Ma besogne terminée, je retire avec une sage précaution ma tarière, qui devra encore servir. Les filaments déchirés de la plante se refermeront d'eux-mêmes, mettant mes bébés tout frais pondus à l'abri. En effet, après le passage de mon outil, l'orifice de la brindille en est tout hirsute et semble tout décoiffé tant les lambeaux et les filaments du bois ont été mis à rude épreuve. Un mini pétard sous l'écorce de la plante, aurait produit le même effet ! Mon travail a duré en tout, une vingtaine de minutes environ.
Mais ce n'est pas fini, il faut que je ponde environ de trois cents à quatre cents œufs – comme tous mes congénères – et je viens d'en pondre une dizaine eenviron.
De toutes façons, je n'ai pas le choix, il faut que je ponde, ne serait ce que pour me libérer de ces douleurs dans mon ventre.

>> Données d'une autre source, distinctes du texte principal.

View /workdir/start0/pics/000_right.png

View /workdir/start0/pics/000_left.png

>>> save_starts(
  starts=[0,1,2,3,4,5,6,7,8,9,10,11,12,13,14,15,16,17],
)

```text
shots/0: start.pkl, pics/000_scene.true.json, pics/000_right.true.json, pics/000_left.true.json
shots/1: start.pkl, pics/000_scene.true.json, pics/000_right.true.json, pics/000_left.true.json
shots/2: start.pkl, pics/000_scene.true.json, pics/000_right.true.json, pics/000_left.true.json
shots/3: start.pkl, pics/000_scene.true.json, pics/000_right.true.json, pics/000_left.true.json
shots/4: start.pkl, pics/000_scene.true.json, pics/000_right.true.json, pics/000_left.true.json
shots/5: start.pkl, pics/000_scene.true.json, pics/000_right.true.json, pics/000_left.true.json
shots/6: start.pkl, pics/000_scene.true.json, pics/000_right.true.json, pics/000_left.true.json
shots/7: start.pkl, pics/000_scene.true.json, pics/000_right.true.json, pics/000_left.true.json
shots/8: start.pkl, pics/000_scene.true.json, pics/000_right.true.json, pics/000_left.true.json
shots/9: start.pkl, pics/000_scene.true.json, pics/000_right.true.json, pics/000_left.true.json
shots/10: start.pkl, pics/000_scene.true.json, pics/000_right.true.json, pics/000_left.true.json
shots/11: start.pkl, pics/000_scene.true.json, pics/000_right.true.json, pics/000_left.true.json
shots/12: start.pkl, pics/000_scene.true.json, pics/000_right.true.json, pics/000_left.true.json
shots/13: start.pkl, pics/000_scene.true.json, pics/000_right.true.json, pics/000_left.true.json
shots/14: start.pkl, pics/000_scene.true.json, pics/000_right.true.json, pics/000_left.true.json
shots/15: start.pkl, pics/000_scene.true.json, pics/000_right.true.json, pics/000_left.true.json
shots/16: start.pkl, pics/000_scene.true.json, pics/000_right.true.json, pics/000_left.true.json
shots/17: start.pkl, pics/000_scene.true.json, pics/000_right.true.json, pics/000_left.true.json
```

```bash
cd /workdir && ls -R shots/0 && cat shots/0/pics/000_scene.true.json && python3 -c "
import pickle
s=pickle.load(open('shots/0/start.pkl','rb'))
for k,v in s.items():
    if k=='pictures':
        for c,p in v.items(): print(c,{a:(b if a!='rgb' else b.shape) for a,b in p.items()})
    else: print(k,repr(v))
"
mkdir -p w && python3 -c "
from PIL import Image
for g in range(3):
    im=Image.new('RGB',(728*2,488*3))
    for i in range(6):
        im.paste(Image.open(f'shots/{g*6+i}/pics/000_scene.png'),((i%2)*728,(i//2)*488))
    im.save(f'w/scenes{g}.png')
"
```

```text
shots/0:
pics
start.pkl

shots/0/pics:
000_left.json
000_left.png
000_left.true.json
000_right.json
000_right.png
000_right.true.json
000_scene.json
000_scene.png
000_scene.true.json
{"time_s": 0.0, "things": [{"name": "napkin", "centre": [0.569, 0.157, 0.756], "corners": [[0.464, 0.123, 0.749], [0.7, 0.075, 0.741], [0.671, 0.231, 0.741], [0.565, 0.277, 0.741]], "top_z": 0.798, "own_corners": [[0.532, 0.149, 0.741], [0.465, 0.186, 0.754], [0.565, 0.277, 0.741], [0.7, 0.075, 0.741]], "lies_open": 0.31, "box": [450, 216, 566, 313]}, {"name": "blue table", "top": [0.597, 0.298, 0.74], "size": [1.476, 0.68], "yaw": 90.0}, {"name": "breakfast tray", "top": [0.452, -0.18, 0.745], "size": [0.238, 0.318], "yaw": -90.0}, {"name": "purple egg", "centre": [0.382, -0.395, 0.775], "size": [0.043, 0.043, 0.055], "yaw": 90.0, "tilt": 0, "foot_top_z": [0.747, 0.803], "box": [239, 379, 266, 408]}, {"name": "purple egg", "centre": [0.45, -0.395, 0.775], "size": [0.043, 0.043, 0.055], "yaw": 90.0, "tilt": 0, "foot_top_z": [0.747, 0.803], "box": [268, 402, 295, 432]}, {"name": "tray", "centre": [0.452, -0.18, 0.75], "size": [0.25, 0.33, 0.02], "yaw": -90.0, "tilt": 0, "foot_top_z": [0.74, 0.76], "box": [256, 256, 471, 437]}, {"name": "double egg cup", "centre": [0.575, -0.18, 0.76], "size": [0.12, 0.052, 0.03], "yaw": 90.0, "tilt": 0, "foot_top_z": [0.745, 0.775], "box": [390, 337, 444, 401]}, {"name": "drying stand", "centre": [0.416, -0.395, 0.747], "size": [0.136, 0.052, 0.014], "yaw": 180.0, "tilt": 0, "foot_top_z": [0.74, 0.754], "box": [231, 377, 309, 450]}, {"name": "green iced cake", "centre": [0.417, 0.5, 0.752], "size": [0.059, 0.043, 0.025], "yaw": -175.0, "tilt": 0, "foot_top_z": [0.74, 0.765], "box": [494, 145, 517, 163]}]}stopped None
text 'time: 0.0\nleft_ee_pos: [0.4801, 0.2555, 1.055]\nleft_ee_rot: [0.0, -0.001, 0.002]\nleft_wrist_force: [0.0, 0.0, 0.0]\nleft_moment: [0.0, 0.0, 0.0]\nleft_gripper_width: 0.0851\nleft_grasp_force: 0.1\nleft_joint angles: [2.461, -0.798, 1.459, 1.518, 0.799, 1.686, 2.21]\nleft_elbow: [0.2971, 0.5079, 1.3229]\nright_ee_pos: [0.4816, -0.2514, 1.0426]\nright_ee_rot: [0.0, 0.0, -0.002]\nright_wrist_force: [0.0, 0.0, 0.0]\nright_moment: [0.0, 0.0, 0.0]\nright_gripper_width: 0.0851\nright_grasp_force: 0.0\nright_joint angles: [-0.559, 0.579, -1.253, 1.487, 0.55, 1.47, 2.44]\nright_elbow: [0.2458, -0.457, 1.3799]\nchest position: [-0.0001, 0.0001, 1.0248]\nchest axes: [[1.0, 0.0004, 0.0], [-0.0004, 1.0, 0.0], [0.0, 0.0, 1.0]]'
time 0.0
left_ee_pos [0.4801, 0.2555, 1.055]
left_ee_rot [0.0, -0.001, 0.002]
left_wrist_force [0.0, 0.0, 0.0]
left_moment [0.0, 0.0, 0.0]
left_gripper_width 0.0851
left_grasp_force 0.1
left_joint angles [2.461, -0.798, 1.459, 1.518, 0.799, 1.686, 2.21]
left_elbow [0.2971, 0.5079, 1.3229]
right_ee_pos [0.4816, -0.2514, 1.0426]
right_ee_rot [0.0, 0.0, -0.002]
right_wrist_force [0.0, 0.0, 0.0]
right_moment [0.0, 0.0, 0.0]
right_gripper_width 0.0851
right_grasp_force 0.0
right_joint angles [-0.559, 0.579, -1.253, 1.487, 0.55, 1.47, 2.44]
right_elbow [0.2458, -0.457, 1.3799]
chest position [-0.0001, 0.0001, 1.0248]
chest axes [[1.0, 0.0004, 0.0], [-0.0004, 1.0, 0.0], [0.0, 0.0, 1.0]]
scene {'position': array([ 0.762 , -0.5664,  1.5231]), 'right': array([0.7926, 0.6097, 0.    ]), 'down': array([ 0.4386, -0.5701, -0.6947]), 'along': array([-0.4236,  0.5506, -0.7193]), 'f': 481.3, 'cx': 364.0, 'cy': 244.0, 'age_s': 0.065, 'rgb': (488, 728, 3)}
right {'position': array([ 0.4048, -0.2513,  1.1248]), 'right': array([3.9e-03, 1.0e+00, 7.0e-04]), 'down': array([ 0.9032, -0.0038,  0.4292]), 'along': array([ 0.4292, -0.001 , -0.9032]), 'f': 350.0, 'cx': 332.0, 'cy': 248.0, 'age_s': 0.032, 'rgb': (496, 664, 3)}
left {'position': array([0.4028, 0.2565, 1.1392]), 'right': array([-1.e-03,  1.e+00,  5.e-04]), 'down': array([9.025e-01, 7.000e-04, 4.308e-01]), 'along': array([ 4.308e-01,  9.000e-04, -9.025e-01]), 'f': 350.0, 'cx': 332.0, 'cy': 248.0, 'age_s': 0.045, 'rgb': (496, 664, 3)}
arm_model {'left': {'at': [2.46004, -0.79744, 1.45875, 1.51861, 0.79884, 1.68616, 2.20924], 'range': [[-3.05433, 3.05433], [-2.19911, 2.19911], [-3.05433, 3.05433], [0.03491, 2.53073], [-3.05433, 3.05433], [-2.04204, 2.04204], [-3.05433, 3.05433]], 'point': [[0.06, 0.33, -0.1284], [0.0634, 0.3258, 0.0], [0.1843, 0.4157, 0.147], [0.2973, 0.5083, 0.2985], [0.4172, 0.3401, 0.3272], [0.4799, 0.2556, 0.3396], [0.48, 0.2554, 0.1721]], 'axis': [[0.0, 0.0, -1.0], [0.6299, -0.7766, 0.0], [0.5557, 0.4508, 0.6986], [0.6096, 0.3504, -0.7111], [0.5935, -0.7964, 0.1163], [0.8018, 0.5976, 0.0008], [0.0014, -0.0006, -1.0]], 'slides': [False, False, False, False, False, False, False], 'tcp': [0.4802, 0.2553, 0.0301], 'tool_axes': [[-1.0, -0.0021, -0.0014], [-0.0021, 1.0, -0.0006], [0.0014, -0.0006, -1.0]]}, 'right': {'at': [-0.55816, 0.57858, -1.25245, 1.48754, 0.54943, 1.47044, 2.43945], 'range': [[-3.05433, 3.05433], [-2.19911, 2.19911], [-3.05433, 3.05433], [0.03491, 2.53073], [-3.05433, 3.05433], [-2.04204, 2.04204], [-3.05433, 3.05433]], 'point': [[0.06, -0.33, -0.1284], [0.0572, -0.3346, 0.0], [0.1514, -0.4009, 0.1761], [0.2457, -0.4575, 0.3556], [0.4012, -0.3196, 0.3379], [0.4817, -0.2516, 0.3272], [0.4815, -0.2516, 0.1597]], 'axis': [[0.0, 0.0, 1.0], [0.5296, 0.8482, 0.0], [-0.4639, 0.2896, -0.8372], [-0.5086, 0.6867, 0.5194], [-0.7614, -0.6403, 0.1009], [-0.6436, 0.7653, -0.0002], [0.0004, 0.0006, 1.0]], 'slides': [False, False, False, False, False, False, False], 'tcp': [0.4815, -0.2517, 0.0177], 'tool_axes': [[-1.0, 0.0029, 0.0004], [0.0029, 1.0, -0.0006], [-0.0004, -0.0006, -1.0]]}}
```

Ce qui est sûr, c'est que je ne suis pas prête d'avoir fini. Il me reste encore du pain sur la planche ! Aujourd'hui et même demain ne suffiront pas.
Mon oviscapte retiré précautionneusement, j’avance d'un centimètre sur la brindille dans la direction du soleil. Sans me fatiguer, je m'arrête et recommence mon opération de forage et ainsi de suite, tout au long de la journée.